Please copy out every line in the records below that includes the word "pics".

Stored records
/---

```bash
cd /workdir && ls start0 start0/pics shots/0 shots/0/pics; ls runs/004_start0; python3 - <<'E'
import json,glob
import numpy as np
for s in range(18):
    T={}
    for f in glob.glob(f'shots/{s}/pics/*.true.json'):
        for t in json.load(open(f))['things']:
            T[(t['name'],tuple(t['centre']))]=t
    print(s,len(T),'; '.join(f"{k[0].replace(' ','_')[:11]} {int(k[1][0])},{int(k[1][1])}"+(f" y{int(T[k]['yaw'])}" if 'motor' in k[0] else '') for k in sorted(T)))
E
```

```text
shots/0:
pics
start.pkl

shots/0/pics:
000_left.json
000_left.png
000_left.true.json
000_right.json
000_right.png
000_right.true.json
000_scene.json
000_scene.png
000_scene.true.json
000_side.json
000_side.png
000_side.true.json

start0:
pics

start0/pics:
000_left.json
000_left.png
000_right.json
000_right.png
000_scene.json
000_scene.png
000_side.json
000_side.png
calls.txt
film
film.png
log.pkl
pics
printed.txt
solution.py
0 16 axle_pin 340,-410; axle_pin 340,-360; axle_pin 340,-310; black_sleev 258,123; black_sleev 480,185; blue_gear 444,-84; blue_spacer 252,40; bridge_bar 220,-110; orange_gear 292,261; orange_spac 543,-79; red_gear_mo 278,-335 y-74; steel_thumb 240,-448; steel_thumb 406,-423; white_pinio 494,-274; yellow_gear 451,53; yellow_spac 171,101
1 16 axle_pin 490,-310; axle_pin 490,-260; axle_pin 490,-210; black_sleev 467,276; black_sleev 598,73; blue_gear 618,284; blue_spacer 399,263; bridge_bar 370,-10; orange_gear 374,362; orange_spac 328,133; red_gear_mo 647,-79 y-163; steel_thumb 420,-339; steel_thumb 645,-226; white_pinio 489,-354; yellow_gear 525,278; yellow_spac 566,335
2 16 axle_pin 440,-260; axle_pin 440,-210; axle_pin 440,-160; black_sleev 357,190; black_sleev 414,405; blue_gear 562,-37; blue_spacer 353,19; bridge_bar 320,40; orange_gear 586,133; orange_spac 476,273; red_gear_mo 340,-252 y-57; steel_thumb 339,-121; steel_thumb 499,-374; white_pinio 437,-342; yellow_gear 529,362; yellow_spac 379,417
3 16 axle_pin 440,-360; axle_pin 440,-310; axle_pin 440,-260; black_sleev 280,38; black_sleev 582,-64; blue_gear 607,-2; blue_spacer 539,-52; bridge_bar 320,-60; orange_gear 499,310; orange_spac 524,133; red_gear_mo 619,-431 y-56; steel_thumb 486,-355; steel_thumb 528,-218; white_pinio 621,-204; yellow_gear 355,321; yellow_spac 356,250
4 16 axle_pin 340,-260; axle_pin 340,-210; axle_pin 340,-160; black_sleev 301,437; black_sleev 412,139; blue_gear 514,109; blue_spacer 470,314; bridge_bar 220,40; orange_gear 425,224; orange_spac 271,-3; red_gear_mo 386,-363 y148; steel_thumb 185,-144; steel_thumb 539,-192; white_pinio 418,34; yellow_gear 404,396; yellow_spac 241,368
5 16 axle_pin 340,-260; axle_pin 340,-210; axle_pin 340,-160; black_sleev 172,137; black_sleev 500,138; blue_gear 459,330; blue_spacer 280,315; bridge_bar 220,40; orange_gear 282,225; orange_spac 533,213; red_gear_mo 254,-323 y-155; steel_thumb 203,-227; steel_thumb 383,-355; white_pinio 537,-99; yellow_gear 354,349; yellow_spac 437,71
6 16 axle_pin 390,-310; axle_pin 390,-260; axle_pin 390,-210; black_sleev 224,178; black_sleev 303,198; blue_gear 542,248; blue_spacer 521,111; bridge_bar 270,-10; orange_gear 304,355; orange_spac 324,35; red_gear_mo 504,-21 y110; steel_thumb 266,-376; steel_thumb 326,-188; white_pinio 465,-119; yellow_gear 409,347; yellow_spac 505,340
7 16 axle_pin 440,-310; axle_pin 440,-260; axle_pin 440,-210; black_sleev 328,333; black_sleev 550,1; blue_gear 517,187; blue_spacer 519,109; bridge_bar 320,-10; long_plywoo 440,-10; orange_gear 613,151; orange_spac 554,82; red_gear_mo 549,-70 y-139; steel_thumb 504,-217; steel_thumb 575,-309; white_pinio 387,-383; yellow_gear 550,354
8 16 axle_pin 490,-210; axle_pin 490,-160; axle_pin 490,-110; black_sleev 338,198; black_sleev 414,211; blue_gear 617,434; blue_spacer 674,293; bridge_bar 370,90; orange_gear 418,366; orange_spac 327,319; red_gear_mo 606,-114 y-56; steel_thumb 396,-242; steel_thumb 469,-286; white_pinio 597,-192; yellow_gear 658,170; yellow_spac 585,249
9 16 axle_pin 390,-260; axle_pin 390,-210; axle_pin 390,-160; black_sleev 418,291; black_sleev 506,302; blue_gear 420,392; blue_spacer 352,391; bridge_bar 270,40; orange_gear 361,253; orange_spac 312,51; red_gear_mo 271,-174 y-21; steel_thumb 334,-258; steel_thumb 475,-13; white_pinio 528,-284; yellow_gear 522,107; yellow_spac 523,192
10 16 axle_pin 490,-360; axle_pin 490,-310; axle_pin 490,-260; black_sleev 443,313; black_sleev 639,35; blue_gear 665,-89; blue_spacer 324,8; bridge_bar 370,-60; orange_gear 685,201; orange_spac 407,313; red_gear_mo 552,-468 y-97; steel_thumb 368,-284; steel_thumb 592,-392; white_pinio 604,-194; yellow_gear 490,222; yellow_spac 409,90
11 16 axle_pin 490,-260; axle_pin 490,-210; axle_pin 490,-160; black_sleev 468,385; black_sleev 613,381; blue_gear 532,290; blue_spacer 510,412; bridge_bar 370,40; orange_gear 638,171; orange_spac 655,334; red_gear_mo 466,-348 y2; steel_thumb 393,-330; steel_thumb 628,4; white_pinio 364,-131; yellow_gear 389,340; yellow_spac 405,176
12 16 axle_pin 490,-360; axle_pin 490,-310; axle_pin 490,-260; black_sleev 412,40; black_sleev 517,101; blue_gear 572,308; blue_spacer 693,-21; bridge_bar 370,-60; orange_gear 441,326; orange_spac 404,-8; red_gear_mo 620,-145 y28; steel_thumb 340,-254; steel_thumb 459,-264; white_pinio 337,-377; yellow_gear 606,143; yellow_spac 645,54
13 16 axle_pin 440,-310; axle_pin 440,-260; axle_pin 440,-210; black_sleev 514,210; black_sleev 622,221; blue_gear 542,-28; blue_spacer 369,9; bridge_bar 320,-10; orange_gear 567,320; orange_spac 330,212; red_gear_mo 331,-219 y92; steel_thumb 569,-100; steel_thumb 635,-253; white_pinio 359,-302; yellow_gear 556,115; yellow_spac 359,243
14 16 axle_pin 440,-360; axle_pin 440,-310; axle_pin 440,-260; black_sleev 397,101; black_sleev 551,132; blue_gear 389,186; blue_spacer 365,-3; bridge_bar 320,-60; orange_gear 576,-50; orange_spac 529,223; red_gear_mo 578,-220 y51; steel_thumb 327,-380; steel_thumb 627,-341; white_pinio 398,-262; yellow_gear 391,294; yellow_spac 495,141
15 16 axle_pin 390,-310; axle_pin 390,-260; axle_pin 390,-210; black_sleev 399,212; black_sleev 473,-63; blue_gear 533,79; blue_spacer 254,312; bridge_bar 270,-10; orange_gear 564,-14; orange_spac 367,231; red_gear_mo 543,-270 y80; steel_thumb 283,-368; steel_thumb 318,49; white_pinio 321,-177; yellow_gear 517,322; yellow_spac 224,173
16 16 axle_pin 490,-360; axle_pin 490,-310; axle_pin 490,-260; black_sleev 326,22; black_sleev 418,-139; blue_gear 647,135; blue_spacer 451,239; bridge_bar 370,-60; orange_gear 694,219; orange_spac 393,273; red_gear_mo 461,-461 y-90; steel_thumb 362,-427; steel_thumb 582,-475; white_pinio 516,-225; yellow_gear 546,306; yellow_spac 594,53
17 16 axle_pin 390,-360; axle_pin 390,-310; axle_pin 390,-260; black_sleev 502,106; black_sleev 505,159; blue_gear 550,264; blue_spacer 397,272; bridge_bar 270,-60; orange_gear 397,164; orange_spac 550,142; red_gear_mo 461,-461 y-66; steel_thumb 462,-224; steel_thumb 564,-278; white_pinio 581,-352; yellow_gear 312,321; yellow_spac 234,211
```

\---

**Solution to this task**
cd /workdir && ls start0 start0/pics shots/0 shots/0/pics; ls runs/004_start0; python3 - <<'E'
    for f in glob.glob(f'shots/{s}/pics/*.true.json'):
pics
shots/0/pics:
pics
start0/pics:
pics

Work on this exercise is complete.